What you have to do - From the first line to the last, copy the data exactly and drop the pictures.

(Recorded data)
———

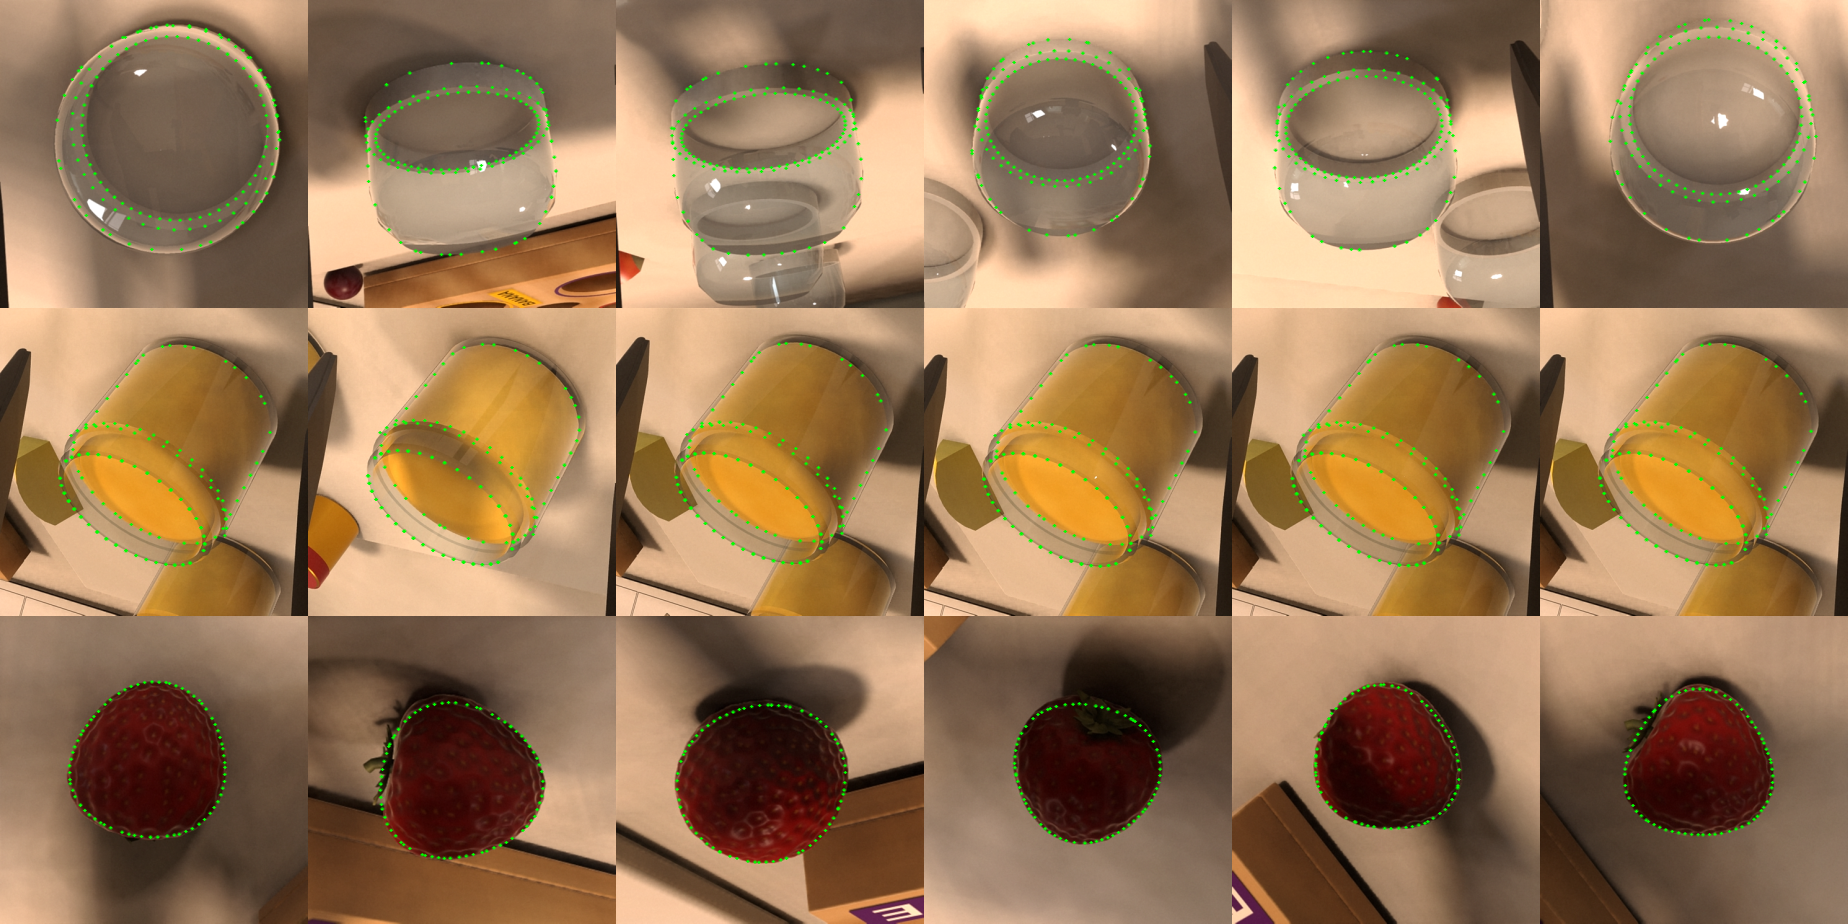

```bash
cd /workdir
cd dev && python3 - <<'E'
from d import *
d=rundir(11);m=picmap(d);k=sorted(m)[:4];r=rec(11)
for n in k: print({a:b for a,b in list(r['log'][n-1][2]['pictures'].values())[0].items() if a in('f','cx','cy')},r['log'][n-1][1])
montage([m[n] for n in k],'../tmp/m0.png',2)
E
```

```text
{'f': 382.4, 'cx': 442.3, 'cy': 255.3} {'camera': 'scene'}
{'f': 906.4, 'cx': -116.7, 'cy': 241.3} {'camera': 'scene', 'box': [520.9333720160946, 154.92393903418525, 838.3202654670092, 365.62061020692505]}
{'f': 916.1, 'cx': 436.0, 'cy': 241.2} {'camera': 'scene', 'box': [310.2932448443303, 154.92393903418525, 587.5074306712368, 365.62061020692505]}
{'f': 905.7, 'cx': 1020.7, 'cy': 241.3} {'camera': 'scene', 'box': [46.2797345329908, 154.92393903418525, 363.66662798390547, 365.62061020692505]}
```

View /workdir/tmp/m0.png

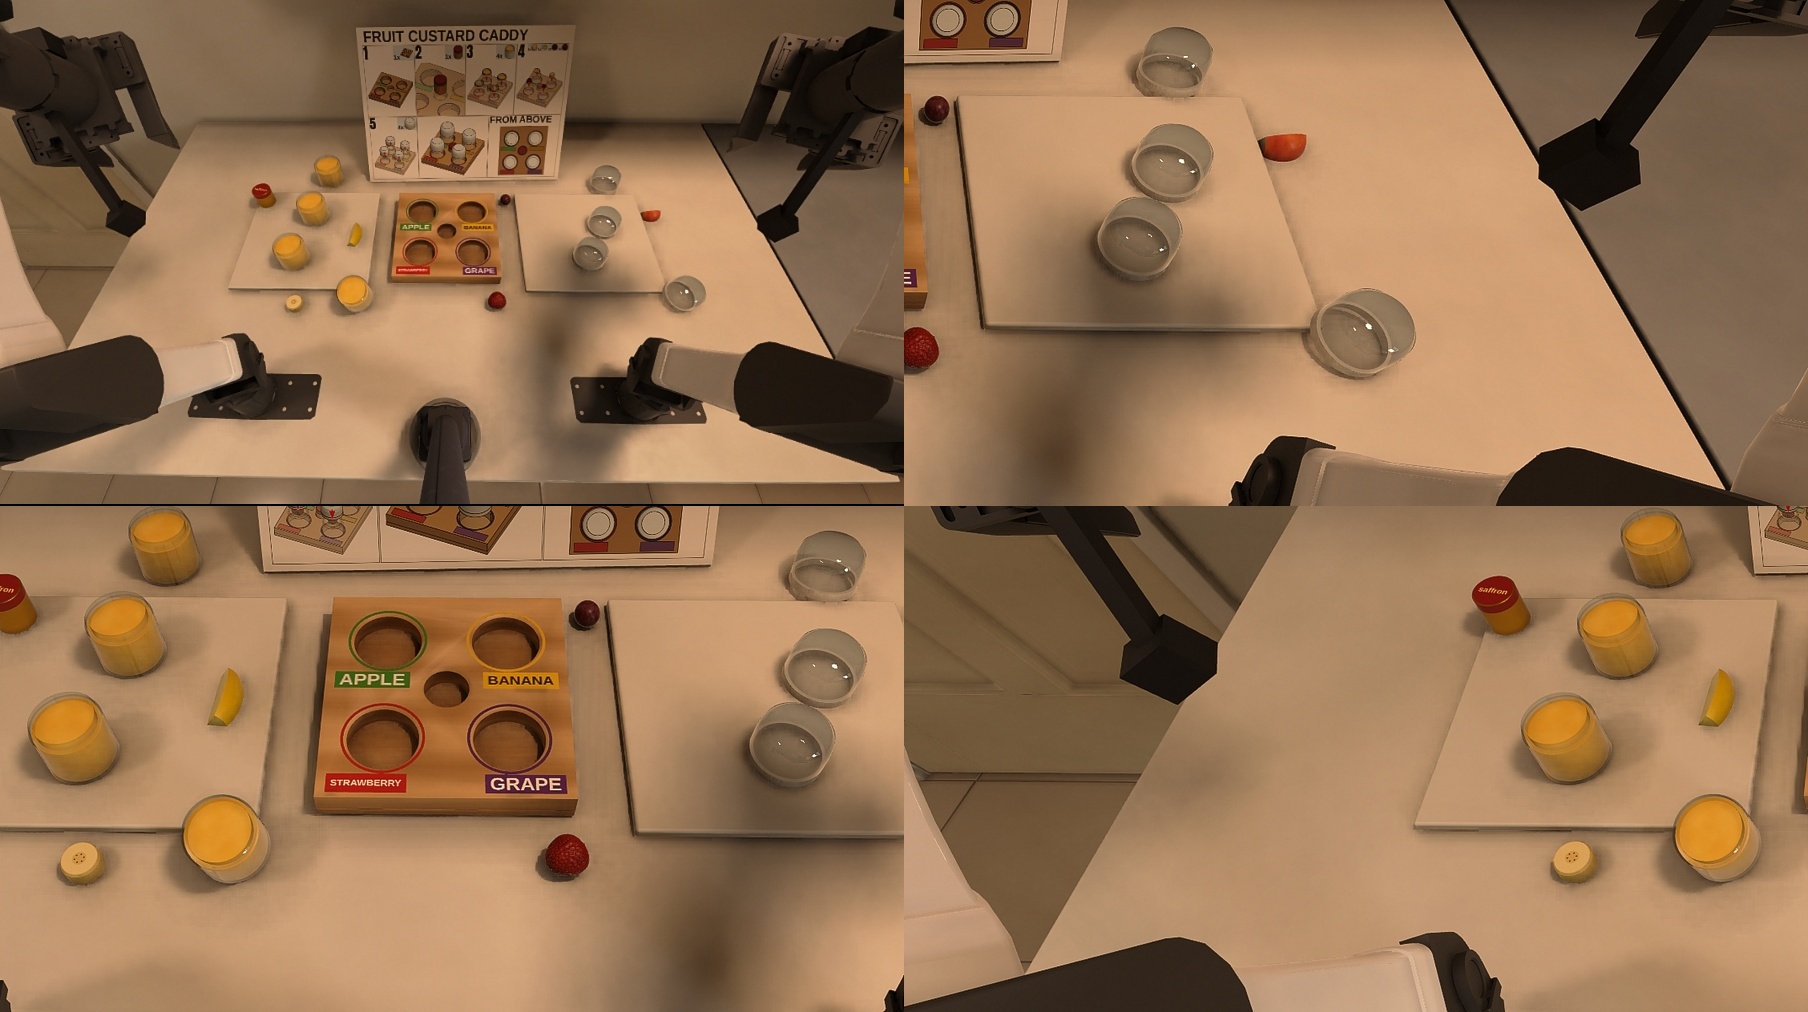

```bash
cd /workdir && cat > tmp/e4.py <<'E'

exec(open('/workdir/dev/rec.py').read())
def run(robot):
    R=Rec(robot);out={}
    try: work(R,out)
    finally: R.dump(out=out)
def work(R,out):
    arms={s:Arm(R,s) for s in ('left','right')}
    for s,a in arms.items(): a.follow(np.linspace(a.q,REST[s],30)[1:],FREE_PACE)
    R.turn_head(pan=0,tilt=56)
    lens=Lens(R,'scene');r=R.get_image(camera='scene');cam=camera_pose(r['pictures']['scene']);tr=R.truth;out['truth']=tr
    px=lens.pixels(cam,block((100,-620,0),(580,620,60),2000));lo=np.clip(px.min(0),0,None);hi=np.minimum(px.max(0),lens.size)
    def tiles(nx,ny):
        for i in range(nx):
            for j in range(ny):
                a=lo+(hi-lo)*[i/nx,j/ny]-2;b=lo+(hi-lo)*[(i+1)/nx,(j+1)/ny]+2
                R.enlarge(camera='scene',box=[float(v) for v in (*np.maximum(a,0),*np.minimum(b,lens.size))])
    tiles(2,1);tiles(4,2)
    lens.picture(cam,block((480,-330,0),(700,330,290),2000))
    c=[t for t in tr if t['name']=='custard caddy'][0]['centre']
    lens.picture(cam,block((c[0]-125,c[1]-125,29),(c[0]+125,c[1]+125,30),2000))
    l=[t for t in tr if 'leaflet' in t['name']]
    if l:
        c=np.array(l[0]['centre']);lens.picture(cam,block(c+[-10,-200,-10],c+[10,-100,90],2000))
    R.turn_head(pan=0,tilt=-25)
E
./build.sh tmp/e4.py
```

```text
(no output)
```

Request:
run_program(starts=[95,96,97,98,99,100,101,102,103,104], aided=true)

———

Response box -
```bash
cd /workdir
cd dev && python3 - <<'E'
from d import *
d=rundir(11);m=picmap(d);k=sorted(m)[:4];r=rec(11)
for n in k: print({a:b for a,b in list(r['log'][n-1][2]['pictures'].values())[0].items() if a in('f','cx','cy')},r['log'][n-1][1])
montage([m[n] for n in k],'../tmp/m0.png',2)
E
```

```text
{'f': 382.4, 'cx': 442.3, 'cy': 255.3} {'camera': 'scene'}
{'f': 906.4, 'cx': -116.7, 'cy': 241.3} {'camera': 'scene', 'box': [520.9333720160946, 154.92393903418525, 838.3202654670092, 365.62061020692505]}
{'f': 916.1, 'cx': 436.0, 'cy': 241.2} {'camera': 'scene', 'box': [310.2932448443303, 154.92393903418525, 587.5074306712368, 365.62061020692505]}
{'f': 905.7, 'cx': 1020.7, 'cy': 241.3} {'camera': 'scene', 'box': [46.2797345329908, 154.92393903418525, 363.66662798390547, 365.62061020692505]}
```

View /workdir/tmp/m0.png


```bash
cd /workdir && cat > tmp/e4.py <<'E'

exec(open('/workdir/dev/rec.py').read())
def run(robot):
    R=Rec(robot);out={}
    try: work(R,out)
    finally: R.dump(out=out)
def work(R,out):
    arms={s:Arm(R,s) for s in ('left','right')}
    for s,a in arms.items(): a.follow(np.linspace(a.q,REST[s],30)[1:],FREE_PACE)
    R.turn_head(pan=0,tilt=56)
    lens=Lens(R,'scene');r=R.get_image(camera='scene');cam=camera_pose(r['pictures']['scene']);tr=R.truth;out['truth']=tr
    px=lens.pixels(cam,block((100,-620,0),(580,620,60),2000));lo=np.clip(px.min(0),0,None);hi=np.minimum(px.max(0),lens.size)
    def tiles(nx,ny):
        for i in range(nx):
            for j in range(ny):
                a=lo+(hi-lo)*[i/nx,j/ny]-2;b=lo+(hi-lo)*[(i+1)/nx,(j+1)/ny]+2
                R.enlarge(camera='scene',box=[float(v) for v in (*np.maximum(a,0),*np.minimum(b,lens.size))])
    tiles(2,1);tiles(4,2)
    lens.picture(cam,block((480,-330,0),(700,330,290),2000))
    c=[t for t in tr if t['name']=='custard caddy'][0]['centre']
    lens.picture(cam,block((c[0]-125,c[1]-125,29),(c[0]+125,c[1]+125,30),2000))
    l=[t for t in tr if 'leaflet' in t['name']]
    if l:
        c=np.array(l[0]['centre']);lens.picture(cam,block(c+[-10,-200,-10],c+[10,-100,90],2000))
    R.turn_head(pan=0,tilt=-25)
E
./build.sh tmp/e4.py
```

```text
(no output)
```

Request:
run_program(starts=[95,96,97,98,99,100,101,102,103,104], aided=true)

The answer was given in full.